The emergence of high-throughput methods has promoted WGS, bringing hope for the separation of single base pairs between isolates, making it the ultimate molecular typing method for bacteria. Analysis of single nucleotide polymorphisms (SNPs) in the bacterial genome provides a method to determine the correlation between isolates that are epidemiologically linked and to track the evolution of bacteria over months to years. High-throughput sequencing analysis was performed on the five isolates that broke out in UH-NHST-CC hospital. Although these five strains of P. aeruginosa belong to the same PFGE and RAPD lineage, the genomic sequence data obtained by high-throughput sequencing technology shows that the isolate PANOTK11 is an outlier compared to the other four isolates and does not belong to the same outbreak pedigree. PANOTK11 has a 48 kb sequence, which is not present in the other four strains. This area is assembled into a contig and annotated as containing 24 CDS. Furthermore, the single nucleotide polymorphism (SNP) between the genomic sequence data showed the key single-base differences accumulated during the outbreak process, thus providing an in-depth understanding of the evolution of the outbreak strain. Differential SNPs have been found in various genes, including lasR, nrdG, tadZ, and algB. The rate of these generations is estimated to be one SNP every 4–5 months. In conclusion, this study proves that single-base resolution of whole-genome sequencing is one of the powerful tools for the analysis of outbreak isolates. It shows the similarity of strains, and evolve over time passing through the gene sequence adapt to changes [77].

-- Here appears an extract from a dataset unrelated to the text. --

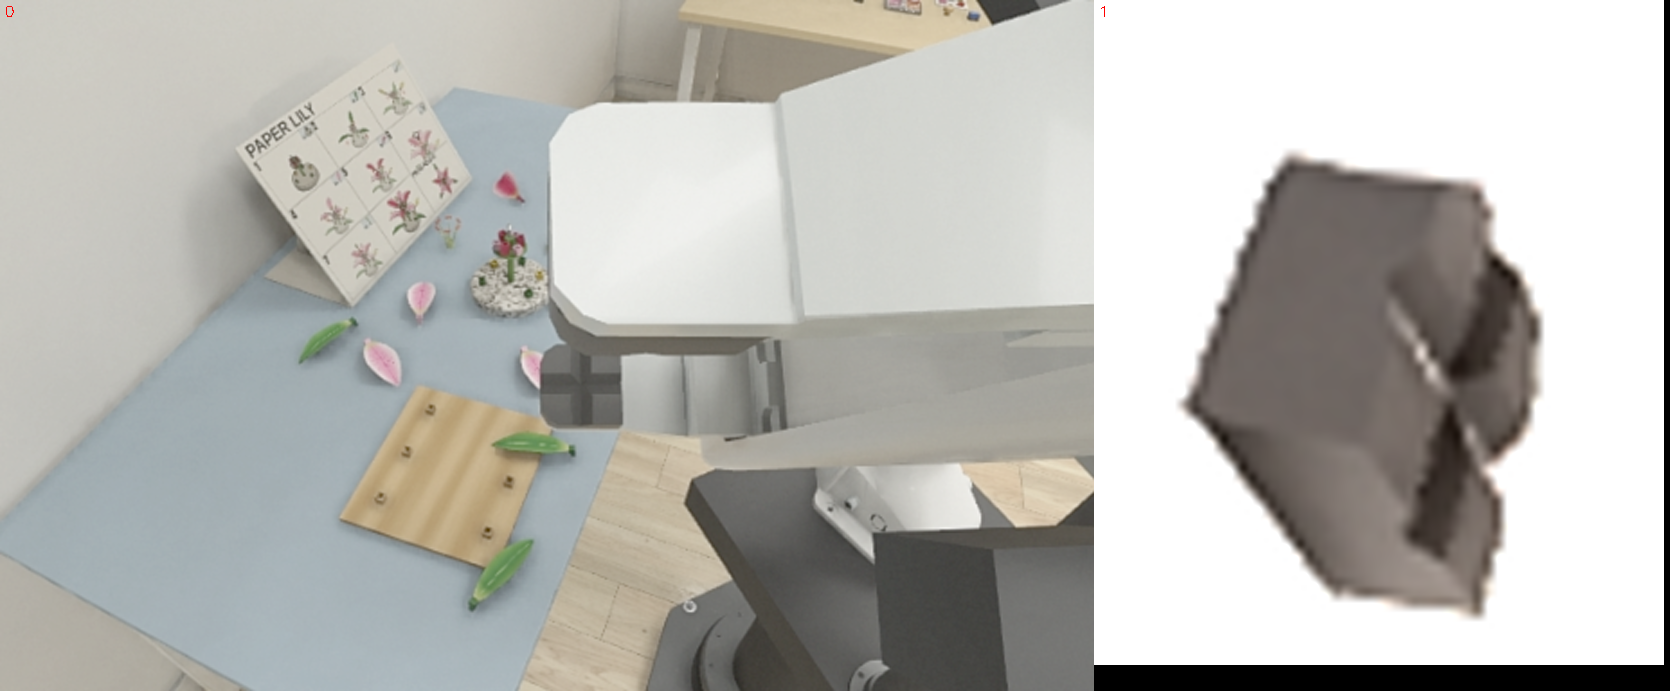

After the incidence of P. aeruginosa in the ICU of Lausanne University Hospital increased, clinical and environmental isolates were typed using DLST. Three main types of DLST were identified (DLST 1-18, DLST 1-21, and DLST 6-7), and the identification capabilities of whole genome sequencing (WGS) were used to further study these three main types of DLST. It is one of the advantages of WGS to identify the ST of isolates by MLST inspection. DLST is both cheap and efficient. It is a routine monitoring method for P. aeruginosa in ICU wards and classifies all patients and environmental isolates quarterly. Only when several patients have similar genotypes, on-site epidemiological investigation and WGS are performed. Although the cost of WGS is decreasing, as a routine monitoring method for P. aeruginosa, its implementation cost is still higher than the currently used DLST. In addition, the analysis of WGS data requires a certain level of bioinformatics expertise, but not all laboratories have it [77]. Therefore, using DLST as a first-line molecular typing tool for monitoring and WGS to solve problematic clusters will ultimately be an accurate and cost-effective typing strategy.

5 Summary

Pseudomonas aeruginosa is characterized by excellent biochemical and ecological versatility, and the genome size in different strains may vary by as much as 30%. Phenotyping methods for P. aeruginosa have been reported, including serotyping, pyocin, and antibacterial susceptibility typing and serotyping. Phenotypic characterization continues to play an important role in the management of P. aeruginosa infection. The distinguishing ability of molecular typing technology must be high enough to distinguish unrelated strains, but not high enough to assign isolates of a common lineage (such as epidemic clones) to different genotypes. Currently, a variety of molecular typing methods have been developed. This chapter introduces the application of several molecular typing methods such as restriction-based methods, amplified-based methods, sequencing-based methods in the typing of P. aeruginosa.